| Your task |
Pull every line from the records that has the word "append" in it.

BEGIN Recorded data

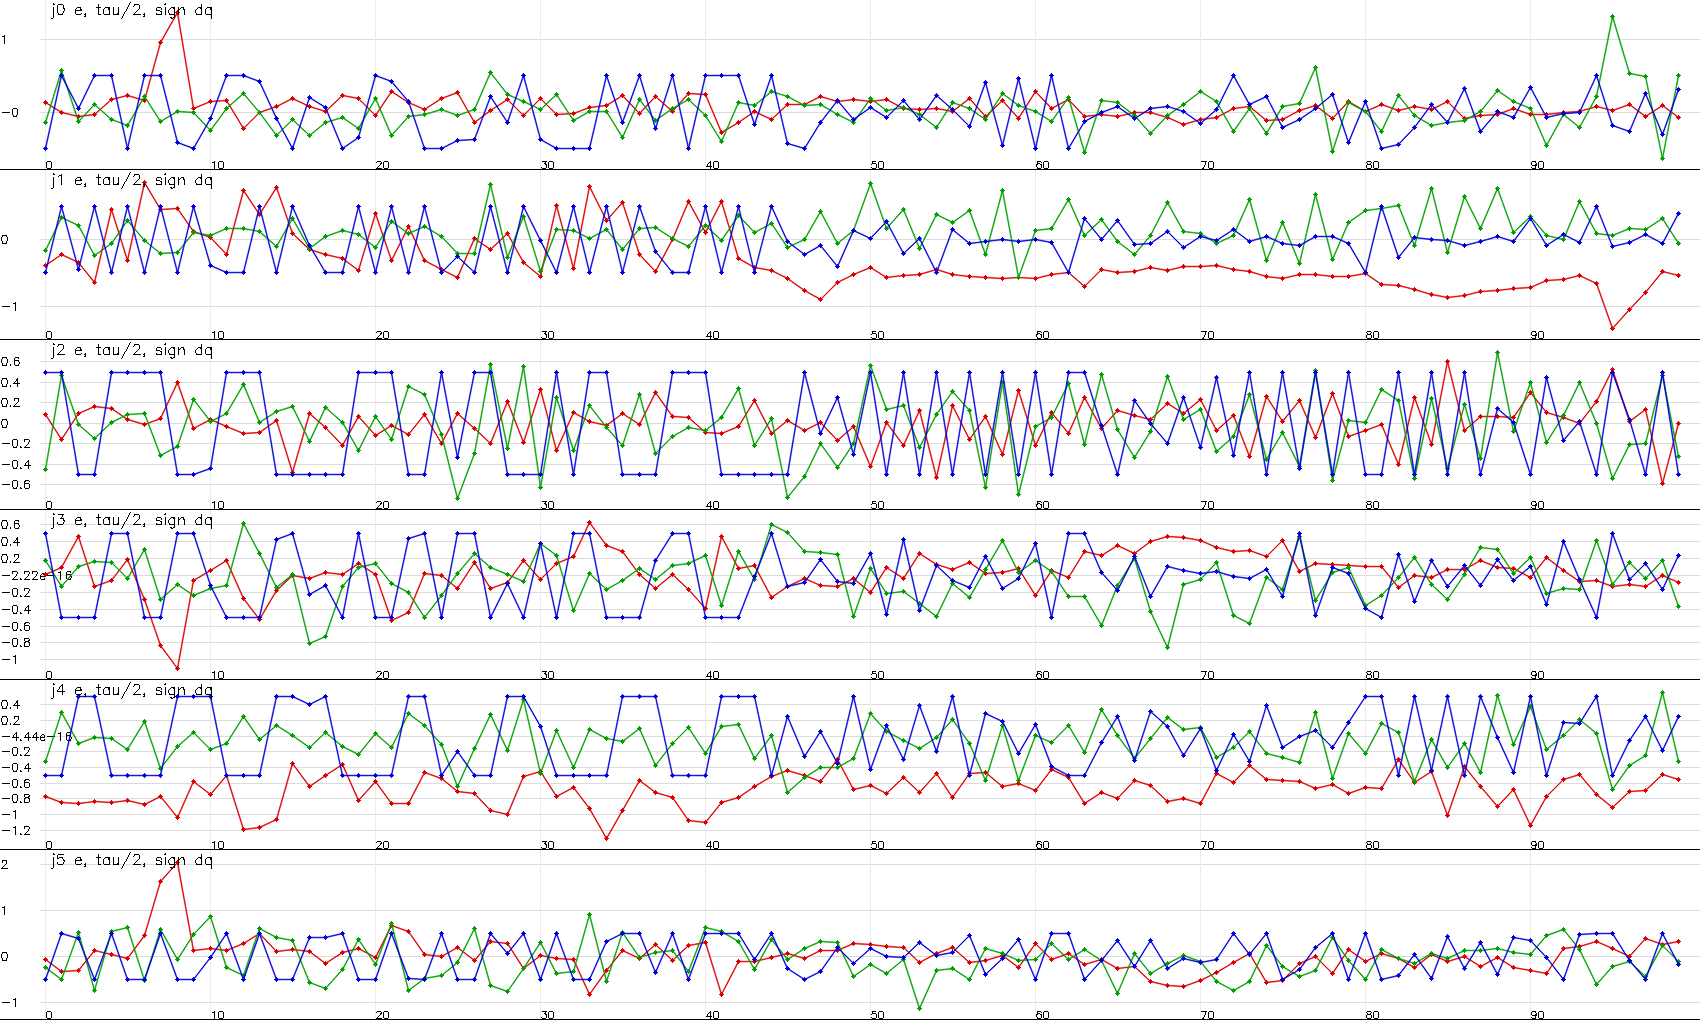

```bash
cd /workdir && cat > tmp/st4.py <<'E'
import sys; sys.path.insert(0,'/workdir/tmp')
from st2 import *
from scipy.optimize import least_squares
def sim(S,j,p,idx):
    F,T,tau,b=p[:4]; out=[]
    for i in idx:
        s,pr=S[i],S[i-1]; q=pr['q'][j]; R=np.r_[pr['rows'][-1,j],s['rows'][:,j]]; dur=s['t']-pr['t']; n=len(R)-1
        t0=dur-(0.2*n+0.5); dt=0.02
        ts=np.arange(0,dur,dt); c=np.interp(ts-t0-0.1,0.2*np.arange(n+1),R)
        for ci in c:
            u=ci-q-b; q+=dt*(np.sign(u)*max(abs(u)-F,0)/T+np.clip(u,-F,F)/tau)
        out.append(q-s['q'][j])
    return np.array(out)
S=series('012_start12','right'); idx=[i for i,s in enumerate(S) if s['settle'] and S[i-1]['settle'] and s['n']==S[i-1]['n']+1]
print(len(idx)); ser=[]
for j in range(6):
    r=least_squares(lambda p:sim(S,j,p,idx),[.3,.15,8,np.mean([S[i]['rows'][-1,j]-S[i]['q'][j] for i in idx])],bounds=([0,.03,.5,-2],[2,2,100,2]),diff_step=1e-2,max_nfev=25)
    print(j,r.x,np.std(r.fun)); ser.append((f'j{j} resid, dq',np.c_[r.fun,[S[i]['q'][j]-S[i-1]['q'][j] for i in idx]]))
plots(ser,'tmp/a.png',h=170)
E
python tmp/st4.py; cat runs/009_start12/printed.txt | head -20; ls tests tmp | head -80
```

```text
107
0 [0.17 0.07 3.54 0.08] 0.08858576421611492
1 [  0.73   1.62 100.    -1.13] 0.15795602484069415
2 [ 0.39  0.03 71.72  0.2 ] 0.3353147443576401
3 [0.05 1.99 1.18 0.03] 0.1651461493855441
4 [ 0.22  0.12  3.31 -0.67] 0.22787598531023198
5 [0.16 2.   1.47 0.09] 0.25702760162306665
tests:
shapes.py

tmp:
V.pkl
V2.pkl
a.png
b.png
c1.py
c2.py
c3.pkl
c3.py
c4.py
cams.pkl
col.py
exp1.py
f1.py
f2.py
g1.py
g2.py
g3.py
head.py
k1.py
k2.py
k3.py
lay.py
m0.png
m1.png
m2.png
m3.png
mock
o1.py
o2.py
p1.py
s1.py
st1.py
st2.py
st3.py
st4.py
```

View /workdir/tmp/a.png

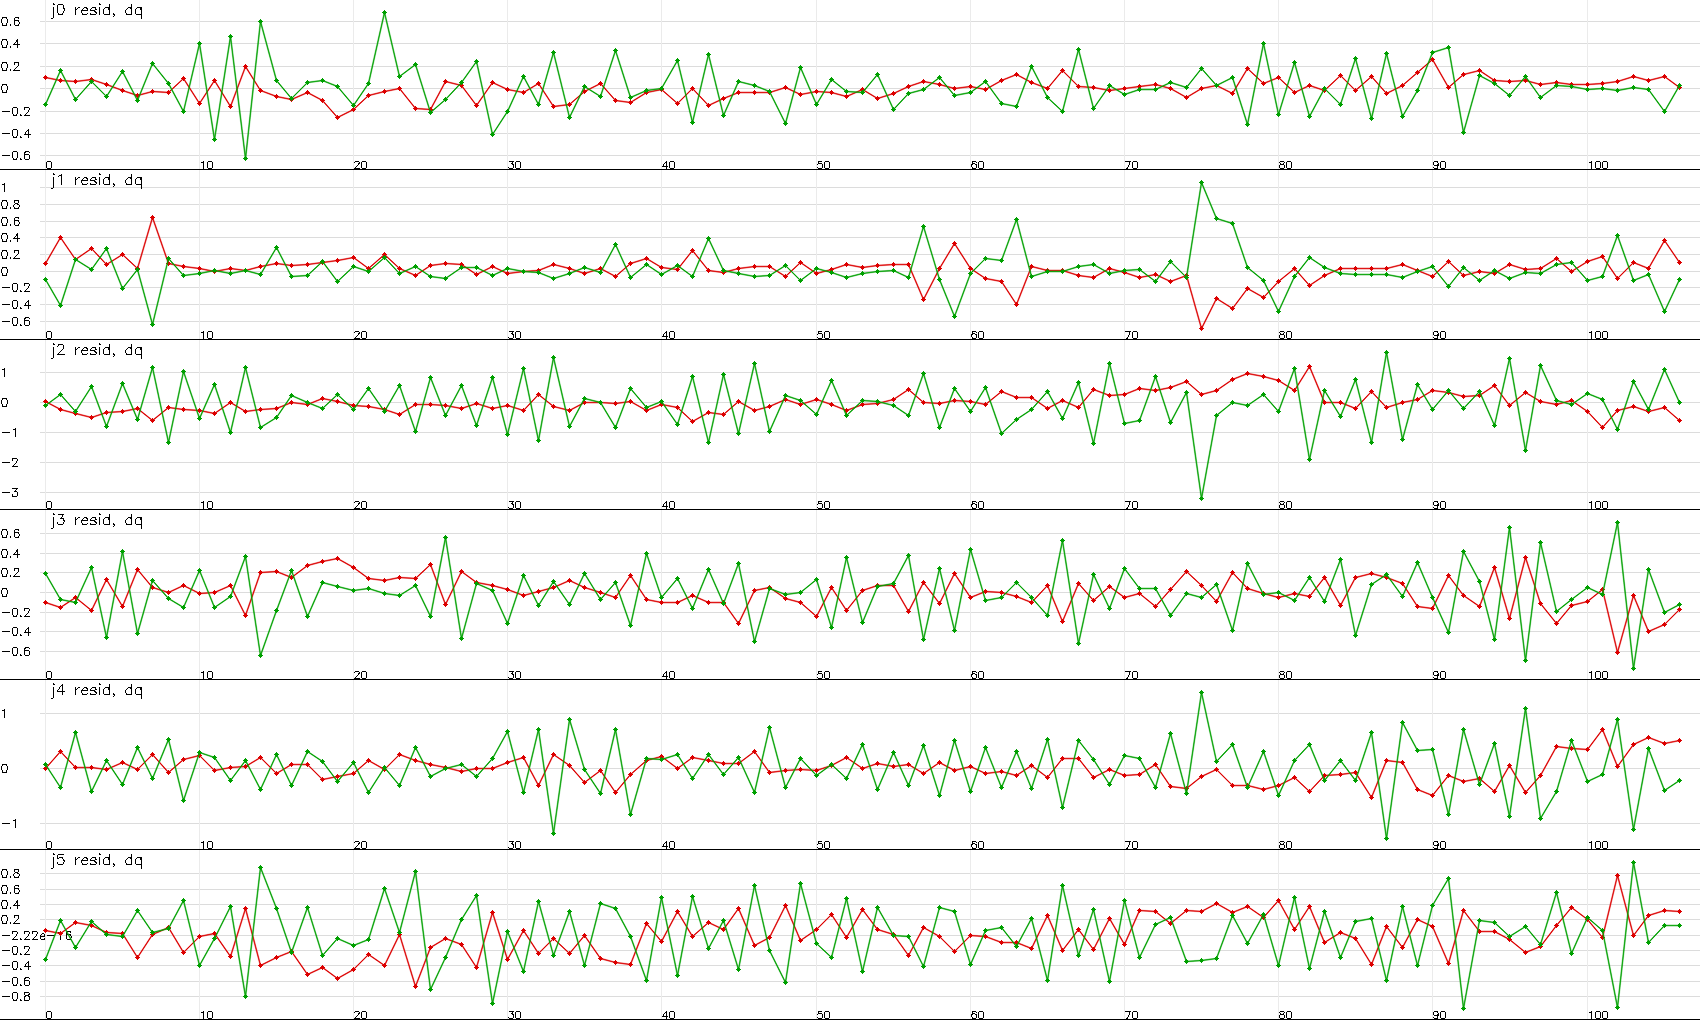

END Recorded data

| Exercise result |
        out.append(q-s['q'][j])
    print(j,r.x,np.std(r.fun)); ser.append((f'j{j} resid, dq',np.c_[r.fun,[S[i]['q'][j]-S[i-1]['q'][j] for i in idx]]))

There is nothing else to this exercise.